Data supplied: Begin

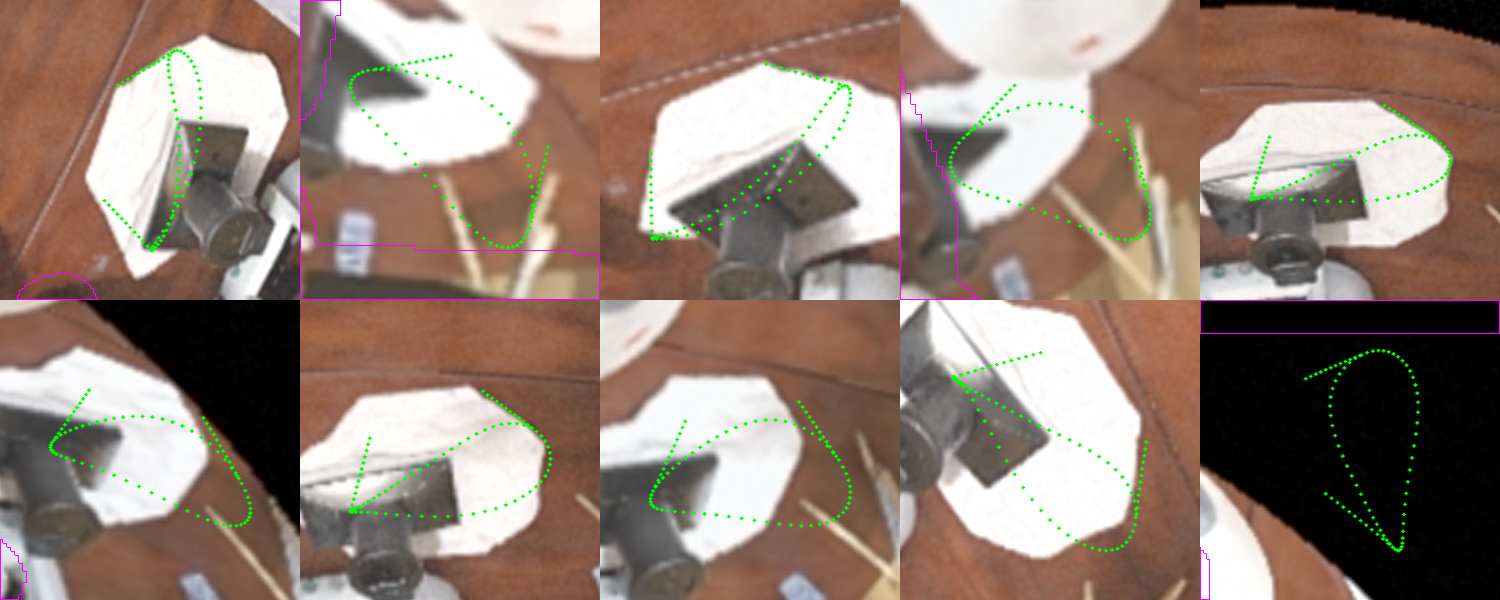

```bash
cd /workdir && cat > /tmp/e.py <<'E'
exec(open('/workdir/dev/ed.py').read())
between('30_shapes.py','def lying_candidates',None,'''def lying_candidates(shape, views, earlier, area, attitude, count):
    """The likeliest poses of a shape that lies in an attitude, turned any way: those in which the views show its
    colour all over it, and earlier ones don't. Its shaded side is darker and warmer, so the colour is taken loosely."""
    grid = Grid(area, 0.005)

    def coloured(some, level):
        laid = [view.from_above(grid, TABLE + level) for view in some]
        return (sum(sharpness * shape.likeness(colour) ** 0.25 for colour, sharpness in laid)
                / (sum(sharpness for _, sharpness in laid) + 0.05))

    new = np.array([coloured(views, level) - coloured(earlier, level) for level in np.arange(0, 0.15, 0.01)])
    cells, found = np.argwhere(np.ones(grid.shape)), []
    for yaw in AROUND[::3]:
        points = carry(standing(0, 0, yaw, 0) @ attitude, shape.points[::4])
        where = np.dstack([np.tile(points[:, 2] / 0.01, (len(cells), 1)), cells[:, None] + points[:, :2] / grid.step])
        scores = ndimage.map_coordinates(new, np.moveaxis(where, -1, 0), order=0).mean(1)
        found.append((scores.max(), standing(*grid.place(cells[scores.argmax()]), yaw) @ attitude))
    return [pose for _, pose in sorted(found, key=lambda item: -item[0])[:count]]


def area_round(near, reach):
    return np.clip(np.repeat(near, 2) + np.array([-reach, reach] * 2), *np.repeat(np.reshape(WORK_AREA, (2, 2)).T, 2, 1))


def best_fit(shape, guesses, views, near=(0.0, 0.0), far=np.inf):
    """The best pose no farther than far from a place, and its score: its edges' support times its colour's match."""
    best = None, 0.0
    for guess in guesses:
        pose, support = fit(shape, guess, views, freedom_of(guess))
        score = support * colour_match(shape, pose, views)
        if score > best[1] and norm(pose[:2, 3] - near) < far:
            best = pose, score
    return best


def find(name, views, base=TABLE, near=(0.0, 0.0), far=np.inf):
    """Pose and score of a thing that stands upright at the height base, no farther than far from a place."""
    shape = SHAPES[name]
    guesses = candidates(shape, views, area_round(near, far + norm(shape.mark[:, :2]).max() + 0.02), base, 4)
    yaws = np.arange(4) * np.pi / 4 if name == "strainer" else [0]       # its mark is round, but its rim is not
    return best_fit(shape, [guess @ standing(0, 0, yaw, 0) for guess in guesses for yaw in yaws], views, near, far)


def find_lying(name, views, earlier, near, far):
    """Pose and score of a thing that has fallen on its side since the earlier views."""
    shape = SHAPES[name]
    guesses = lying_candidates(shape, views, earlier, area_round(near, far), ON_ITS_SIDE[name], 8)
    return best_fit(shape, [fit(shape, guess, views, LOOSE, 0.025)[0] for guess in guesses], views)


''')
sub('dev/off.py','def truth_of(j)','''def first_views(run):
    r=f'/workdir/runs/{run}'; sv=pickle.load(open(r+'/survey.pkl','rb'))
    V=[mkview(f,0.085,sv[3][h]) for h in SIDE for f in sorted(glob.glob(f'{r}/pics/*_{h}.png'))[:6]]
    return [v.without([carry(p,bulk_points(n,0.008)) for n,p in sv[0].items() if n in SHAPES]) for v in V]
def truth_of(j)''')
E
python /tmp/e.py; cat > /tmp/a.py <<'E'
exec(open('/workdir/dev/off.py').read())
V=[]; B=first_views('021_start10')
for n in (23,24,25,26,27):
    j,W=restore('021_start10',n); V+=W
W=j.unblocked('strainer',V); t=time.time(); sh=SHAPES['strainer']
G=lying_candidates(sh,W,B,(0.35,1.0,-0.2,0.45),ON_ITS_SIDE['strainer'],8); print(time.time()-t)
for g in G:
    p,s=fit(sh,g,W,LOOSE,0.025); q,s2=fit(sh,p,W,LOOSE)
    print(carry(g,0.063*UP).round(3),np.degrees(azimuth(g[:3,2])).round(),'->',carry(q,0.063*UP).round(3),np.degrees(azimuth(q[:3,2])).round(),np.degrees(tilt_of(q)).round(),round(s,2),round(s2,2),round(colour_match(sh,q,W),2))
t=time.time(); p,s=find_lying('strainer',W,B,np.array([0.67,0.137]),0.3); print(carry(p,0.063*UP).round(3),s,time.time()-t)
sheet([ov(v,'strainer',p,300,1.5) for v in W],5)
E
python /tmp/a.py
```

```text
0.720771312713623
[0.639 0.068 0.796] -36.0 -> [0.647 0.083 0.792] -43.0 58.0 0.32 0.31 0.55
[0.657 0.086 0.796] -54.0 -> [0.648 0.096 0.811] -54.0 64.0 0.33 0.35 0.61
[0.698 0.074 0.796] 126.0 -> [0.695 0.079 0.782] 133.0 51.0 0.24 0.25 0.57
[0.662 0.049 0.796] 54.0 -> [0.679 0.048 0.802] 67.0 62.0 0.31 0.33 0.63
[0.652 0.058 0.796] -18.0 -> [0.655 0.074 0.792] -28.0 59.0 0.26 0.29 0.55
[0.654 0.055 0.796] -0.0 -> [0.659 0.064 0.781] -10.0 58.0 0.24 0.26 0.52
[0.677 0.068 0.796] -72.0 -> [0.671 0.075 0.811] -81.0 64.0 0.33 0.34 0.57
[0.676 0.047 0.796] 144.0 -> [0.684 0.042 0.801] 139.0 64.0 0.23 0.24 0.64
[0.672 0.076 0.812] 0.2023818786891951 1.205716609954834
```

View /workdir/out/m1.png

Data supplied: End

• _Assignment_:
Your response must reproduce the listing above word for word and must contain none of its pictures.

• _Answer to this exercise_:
```bash
cd /workdir && cat > /tmp/e.py <<'E'
exec(open('/workdir/dev/ed.py').read())
between('30_shapes.py','def lying_candidates',None,'''def lying_candidates(shape, views, earlier, area, attitude, count):
    """The likeliest poses of a shape that lies in an attitude, turned any way: those in which the views show its
    colour all over it, and earlier ones don't. Its shaded side is darker and warmer, so the colour is taken loosely."""
    grid = Grid(area, 0.005)

    def coloured(some, level):
        laid = [view.from_above(grid, TABLE + level) for view in some]
        return (sum(sharpness * shape.likeness(colour) ** 0.25 for colour, sharpness in laid)
                / (sum(sharpness for _, sharpness in laid) + 0.05))

    new = np.array([coloured(views, level) - coloured(earlier, level) for level in np.arange(0, 0.15, 0.01)])
    cells, found = np.argwhere(np.ones(grid.shape)), []
    for yaw in AROUND[::3]:
        points = carry(standing(0, 0, yaw, 0) @ attitude, shape.points[::4])
        where = np.dstack([np.tile(points[:, 2] / 0.01, (len(cells), 1)), cells[:, None] + points[:, :2] / grid.step])
        scores = ndimage.map_coordinates(new, np.moveaxis(where, -1, 0), order=0).mean(1)
        found.append((scores.max(), standing(*grid.place(cells[scores.argmax()]), yaw) @ attitude))
    return [pose for _, pose in sorted(found, key=lambda item: -item[0])[:count]]


def area_round(near, reach):
    return np.clip(np.repeat(near, 2) + np.array([-reach, reach] * 2), *np.repeat(np.reshape(WORK_AREA, (2, 2)).T, 2, 1))


def best_fit(shape, guesses, views, near=(0.0, 0.0), far=np.inf):
    """The best pose no farther than far from a place, and its score: its edges' support times its colour's match."""
    best = None, 0.0
    for guess in guesses:
        pose, support = fit(shape, guess, views, freedom_of(guess))
        score = support * colour_match(shape, pose, views)
        if score > best[1] and norm(pose[:2, 3] - near) < far:
            best = pose, score
    return best


def find(name, views, base=TABLE, near=(0.0, 0.0), far=np.inf):
    """Pose and score of a thing that stands upright at the height base, no farther than far from a place."""
    shape = SHAPES[name]
    guesses = candidates(shape, views, area_round(near, far + norm(shape.mark[:, :2]).max() + 0.02), base, 4)
    yaws = np.arange(4) * np.pi / 4 if name == "strainer" else [0]       # its mark is round, but its rim is not
    return best_fit(shape, [guess @ standing(0, 0, yaw, 0) for guess in guesses for yaw in yaws], views, near, far)


def find_lying(name, views, earlier, near, far):
    """Pose and score of a thing that has fallen on its side since the earlier views."""
    shape = SHAPES[name]
    guesses = lying_candidates(shape, views, earlier, area_round(near, far), ON_ITS_SIDE[name], 8)
    return best_fit(shape, [fit(shape, guess, views, LOOSE, 0.025)[0] for guess in guesses], views)


''')
sub('dev/off.py','def truth_of(j)','''def first_views(run):
    r=f'/workdir/runs/{run}'; sv=pickle.load(open(r+'/survey.pkl','rb'))
    V=[mkview(f,0.085,sv[3][h]) for h in SIDE for f in sorted(glob.glob(f'{r}/pics/*_{h}.png'))[:6]]
    return [v.without([carry(p,bulk_points(n,0.008)) for n,p in sv[0].items() if n in SHAPES]) for v in V]
def truth_of(j)''')
E
python /tmp/e.py; cat > /tmp/a.py <<'E'
exec(open('/workdir/dev/off.py').read())
V=[]; B=first_views('021_start10')
for n in (23,24,25,26,27):
    j,W=restore('021_start10',n); V+=W
W=j.unblocked('strainer',V); t=time.time(); sh=SHAPES['strainer']
G=lying_candidates(sh,W,B,(0.35,1.0,-0.2,0.45),ON_ITS_SIDE['strainer'],8); print(time.time()-t)
for g in G:
    p,s=fit(sh,g,W,LOOSE,0.025); q,s2=fit(sh,p,W,LOOSE)
    print(carry(g,0.063*UP).round(3),np.degrees(azimuth(g[:3,2])).round(),'->',carry(q,0.063*UP).round(3),np.degrees(azimuth(q[:3,2])).round(),np.degrees(tilt_of(q)).round(),round(s,2),round(s2,2),round(colour_match(sh,q,W),2))
t=time.time(); p,s=find_lying('strainer',W,B,np.array([0.67,0.137]),0.3); print(carry(p,0.063*UP).round(3),s,time.time()-t)
sheet([ov(v,'strainer',p,300,1.5) for v in W],5)
E
python /tmp/a.py
```

```text
0.720771312713623
[0.639 0.068 0.796] -36.0 -> [0.647 0.083 0.792] -43.0 58.0 0.32 0.31 0.55
[0.657 0.086 0.796] -54.0 -> [0.648 0.096 0.811] -54.0 64.0 0.33 0.35 0.61
[0.698 0.074 0.796] 126.0 -> [0.695 0.079 0.782] 133.0 51.0 0.24 0.25 0.57
[0.662 0.049 0.796] 54.0 -> [0.679 0.048 0.802] 67.0 62.0 0.31 0.33 0.63
[0.652 0.058 0.796] -18.0 -> [0.655 0.074 0.792] -28.0 59.0 0.26 0.29 0.55
[0.654 0.055 0.796] -0.0 -> [0.659 0.064 0.781] -10.0 58.0 0.24 0.26 0.52
[0.677 0.068 0.796] -72.0 -> [0.671 0.075 0.811] -81.0 64.0 0.33 0.34 0.57
[0.676 0.047 0.796] 144.0 -> [0.684 0.042 0.801] 139.0 64.0 0.23 0.24 0.64
[0.672 0.076 0.812] 0.2023818786891951 1.205716609954834
```

View /workdir/out/m1.png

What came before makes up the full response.